During the action, the 9th Lancers advanced at about eleven o'clock A.M., under a heavy fire, in two lines, for the purpose of charging the enemy, when I commanded the left troop of the second squadron; after a time, however, as no opportunity to charge was allowed, we again fell back. The 9th Lancers left their camp at four o'clock A.M., and returned to it between five and six o'clock P.M., not a little tired, as the reader may imagine.

Thus the day, which rose so bright upon the landscape, after the mists of the early morning had been dispelled by the brilliant rays of the sun, was darkened by a battle and slaughter and death, ere the shades of evening closed upon it. The indomitable Sikhs, whose bravery was but the more aroused by the defeat at Aliwal, and whose feelings had been harrowed by the sight of the corpses of their unavenged comrades slain in that battle, who were still borne along the stream, and who had entered upon the contest with the resolve to conquer or die, these brave fellows were now lying in hundreds, or rather in thousands upon thousands, on the field of carnage, or floating along the sweeping flood of the Sutlej, while others fled in wild confusion before their victorious foe. But where were now their leaders?—the men who had instigated the revolt, and who with dastardly duplicity sought their private interests by simulated friendship with both parties? Where was Tej Singh, the chief commander of the Sikh forces? When the British opened the assault, Tej Singh commanded the entrenchment, but as soon as we had effected breaches in the mound, and the fire from his batteries began to slacken, when his followers were falling thick around him, when the British, led on by their gallant commanders, fought resolutely for every inch of ground, Tej Singh, instead of manfully leading on fresh troops, and animating them by his example, like a base traitor, again deserted his post; he fled at the first brush, and, as at the battle of Ferozeshah, abandoned his troops, and, in their destruction, sought, and effected his own escape; Goolab Singh, who had played his cards so well, was at the side of the Maharannee, counselling the adoption of such measures as would virtually promote his own interests; while the intriguer, Lall Singh, lay with his cavalry higher up the river in a careless, unmilitary position, conscious of being closely watched by the English.
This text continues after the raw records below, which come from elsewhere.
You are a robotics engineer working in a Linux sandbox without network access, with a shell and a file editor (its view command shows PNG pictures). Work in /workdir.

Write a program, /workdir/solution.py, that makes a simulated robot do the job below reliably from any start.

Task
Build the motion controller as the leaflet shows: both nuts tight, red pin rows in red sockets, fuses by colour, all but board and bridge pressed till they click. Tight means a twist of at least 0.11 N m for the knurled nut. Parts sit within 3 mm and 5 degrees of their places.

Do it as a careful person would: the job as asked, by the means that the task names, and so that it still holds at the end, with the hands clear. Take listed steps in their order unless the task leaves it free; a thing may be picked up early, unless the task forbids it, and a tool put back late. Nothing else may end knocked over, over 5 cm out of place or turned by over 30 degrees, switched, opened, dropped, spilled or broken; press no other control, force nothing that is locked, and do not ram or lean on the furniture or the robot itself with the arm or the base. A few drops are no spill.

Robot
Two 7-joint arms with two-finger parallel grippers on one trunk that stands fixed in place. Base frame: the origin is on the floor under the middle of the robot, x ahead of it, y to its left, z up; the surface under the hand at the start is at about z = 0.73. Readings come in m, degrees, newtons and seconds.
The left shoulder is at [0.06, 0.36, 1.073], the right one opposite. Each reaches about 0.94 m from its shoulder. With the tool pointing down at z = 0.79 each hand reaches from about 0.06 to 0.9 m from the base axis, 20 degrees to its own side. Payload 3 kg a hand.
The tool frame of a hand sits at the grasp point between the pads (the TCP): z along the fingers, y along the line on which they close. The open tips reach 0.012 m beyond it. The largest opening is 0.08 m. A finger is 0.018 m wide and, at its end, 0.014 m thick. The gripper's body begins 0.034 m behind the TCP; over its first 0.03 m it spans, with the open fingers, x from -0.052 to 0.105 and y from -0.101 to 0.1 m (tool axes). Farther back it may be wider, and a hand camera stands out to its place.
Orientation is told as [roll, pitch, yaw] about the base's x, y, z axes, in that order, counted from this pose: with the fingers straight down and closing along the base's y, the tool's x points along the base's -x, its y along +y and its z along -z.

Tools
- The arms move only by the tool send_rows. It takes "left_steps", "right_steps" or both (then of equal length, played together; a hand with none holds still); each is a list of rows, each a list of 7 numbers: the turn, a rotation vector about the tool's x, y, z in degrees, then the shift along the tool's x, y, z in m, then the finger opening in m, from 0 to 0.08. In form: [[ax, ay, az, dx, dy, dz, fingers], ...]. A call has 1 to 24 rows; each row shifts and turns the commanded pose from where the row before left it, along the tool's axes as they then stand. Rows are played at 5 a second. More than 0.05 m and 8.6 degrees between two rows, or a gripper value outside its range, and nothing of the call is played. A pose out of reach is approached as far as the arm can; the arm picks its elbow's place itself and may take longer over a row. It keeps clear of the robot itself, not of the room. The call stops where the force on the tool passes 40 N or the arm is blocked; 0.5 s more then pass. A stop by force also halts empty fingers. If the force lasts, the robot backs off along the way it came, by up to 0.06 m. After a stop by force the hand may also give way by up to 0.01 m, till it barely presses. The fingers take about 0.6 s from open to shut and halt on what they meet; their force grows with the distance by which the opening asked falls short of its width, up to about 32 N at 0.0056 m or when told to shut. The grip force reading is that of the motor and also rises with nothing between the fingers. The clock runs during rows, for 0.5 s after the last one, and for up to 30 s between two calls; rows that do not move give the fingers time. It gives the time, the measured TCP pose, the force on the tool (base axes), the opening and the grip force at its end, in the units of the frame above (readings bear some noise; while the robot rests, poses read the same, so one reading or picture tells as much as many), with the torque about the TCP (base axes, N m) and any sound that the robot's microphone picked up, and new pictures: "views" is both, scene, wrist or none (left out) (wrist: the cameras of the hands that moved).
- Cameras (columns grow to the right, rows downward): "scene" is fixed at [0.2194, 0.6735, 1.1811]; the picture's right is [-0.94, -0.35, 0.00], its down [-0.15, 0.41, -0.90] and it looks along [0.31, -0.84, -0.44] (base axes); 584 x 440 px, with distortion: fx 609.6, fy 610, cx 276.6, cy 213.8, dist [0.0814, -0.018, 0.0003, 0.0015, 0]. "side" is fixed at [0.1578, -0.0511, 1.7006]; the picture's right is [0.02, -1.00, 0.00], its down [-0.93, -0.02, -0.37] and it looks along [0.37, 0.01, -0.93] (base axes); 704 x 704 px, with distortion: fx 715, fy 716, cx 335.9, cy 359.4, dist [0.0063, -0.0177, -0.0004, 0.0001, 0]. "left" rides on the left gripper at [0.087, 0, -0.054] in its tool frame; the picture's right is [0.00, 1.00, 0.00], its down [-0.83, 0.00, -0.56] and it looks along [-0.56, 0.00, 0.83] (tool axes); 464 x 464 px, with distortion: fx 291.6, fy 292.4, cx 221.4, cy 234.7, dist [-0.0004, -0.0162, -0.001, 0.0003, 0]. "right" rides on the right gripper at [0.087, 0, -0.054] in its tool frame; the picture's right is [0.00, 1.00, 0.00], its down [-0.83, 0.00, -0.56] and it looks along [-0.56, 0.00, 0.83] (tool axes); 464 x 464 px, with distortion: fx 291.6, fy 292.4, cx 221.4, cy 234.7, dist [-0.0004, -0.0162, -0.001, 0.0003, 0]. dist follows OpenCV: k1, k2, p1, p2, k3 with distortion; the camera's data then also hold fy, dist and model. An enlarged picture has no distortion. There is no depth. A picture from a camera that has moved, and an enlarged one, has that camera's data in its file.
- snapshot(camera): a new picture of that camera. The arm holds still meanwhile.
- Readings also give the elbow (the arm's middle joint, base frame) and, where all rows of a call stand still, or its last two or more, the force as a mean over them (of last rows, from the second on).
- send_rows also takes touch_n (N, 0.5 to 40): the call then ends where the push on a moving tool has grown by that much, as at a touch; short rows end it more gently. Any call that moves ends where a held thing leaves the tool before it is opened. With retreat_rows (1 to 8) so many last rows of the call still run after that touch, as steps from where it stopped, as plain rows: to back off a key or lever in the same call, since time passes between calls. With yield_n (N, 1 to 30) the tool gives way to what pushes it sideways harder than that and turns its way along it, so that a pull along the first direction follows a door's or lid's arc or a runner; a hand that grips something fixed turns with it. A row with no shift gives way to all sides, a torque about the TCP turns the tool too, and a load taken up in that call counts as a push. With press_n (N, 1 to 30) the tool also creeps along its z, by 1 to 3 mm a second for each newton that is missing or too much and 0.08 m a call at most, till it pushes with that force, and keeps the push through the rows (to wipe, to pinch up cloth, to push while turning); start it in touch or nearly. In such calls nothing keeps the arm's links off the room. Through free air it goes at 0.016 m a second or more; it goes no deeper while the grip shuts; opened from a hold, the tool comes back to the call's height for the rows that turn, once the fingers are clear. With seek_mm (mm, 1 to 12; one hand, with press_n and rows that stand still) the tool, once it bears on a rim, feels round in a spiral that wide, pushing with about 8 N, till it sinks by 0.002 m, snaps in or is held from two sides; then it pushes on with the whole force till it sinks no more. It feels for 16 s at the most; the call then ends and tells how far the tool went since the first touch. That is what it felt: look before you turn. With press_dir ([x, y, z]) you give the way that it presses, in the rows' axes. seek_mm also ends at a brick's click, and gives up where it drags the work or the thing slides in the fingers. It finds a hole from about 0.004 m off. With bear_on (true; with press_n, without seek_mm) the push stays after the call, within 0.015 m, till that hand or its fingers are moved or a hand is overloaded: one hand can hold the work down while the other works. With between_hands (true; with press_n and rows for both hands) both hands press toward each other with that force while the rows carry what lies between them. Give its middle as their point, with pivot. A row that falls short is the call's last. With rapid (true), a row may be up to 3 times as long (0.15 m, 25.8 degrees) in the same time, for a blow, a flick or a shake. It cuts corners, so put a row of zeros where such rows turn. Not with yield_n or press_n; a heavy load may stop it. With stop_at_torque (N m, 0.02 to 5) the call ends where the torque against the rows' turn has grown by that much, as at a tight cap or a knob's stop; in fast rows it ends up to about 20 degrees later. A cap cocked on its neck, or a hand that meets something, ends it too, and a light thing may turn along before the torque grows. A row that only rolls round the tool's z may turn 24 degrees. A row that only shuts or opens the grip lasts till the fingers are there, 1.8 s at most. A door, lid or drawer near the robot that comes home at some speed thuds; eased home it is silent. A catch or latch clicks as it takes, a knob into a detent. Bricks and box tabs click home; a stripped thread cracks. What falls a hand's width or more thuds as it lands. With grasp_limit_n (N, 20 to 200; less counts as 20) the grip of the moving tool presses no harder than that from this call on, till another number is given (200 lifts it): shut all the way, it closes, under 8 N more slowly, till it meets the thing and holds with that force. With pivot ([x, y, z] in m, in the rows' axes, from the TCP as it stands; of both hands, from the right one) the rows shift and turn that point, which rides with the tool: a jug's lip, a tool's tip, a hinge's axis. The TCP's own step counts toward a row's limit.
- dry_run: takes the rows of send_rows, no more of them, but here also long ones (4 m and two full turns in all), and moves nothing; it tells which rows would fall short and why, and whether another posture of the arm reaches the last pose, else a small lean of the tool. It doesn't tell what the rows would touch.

Far different was the conduct and deportment of Sirdar Sham Singh, of Attaree. In accordance with the vow so solemnly made to his men that he would die in the conflict, and thus offer up himself as a propitiatory sacrifice for his country's weal to appease the wrath of Govind, he clothed himself in a white garment, as one who had devoted himself to death, and calling upon all around to follow him, he unflinchingly led on his rapidly thinning ranks, with the assurance of the Gooroo's eternal reward to those who should fall in defence of their country; and, at last, covered with wounds, the fine old veteran sunk down a lifeless corpse, amidst the slaughtered bodies of his brave followers.

The Commander-in-Chief estimated the loss of the Sikhs in this decisive battle at from 12,000 to 15,000 men; while that on the side of the British was, 320 killed, and 2,063 wounded, making our total loss 2,383.[33]